The Utah study’s macroeconomic conclusions are derived from the IMPLAN Social Accounting & Impact Analysis Model, which calculates a ratio of the total change in economic activity in the region against final demand changes in one or more sectors. The methodology is described in detail in the report.
QUOTES
- From the Utah report: “Energy efficiency and renewable energy are the new frontiers of the clean energy economy. With Utah’s pioneering spirit, our State embodies the resourcefulness and innovation needed to thrive and prosper in this new frontier. These emerging market opportunities are increasingly important as we seek means to spur economic development, diversification and job creation.”

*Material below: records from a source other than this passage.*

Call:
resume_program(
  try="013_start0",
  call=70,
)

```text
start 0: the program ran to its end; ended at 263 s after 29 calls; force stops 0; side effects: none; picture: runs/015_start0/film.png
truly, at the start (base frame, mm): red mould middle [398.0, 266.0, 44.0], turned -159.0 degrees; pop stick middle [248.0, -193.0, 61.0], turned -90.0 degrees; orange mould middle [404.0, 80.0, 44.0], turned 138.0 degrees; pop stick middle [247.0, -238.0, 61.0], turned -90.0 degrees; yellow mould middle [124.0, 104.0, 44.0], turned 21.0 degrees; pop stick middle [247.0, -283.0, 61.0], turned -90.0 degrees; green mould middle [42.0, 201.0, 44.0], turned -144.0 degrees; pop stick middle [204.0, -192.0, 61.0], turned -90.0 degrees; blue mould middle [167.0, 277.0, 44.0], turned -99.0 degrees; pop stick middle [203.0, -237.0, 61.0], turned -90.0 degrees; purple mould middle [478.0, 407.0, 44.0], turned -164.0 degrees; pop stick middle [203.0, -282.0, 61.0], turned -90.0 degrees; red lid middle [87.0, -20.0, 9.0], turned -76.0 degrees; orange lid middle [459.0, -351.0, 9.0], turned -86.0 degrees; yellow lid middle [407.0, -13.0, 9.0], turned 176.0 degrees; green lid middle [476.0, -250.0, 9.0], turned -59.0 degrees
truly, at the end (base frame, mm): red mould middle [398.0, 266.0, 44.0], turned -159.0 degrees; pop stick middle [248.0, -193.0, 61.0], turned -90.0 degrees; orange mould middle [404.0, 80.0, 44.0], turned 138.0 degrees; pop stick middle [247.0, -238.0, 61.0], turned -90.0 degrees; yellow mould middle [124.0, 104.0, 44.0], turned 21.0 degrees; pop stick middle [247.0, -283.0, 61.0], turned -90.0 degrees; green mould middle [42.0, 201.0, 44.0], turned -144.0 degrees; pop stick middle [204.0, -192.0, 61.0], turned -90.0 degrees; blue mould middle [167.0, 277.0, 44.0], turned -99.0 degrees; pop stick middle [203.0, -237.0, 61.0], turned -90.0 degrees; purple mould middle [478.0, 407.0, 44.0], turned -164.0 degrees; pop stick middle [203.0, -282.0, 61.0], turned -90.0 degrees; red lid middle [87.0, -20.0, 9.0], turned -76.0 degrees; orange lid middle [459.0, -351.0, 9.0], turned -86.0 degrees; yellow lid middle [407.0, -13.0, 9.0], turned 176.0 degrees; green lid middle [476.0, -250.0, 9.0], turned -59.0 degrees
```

- From the report: “Utah’s energy efficiency and renewable energy technical resource potential is well beyond what is needed to achieve the state’s adopted goals. Energy efficiency is a resource that can be “mined and developed” in every new (and most existing) commercial building, home, industrial operation, and government facility. Every new construction project or retrofit has the potential to increase efficiency over standard practices, which helps Utah citizens and businesses save energy and money today and into the future. These savings are reinvested into the economy and lead to more job creation and economic development. Renewable energy resources complement and help diversify Utah’s existing electricity resources while creating new opportunities for jobs and economic development, especially in Utah’s rural communities. The renewable energy resources modeled in this study are predominantly wind and geothermal, with some solar and biomass resources.”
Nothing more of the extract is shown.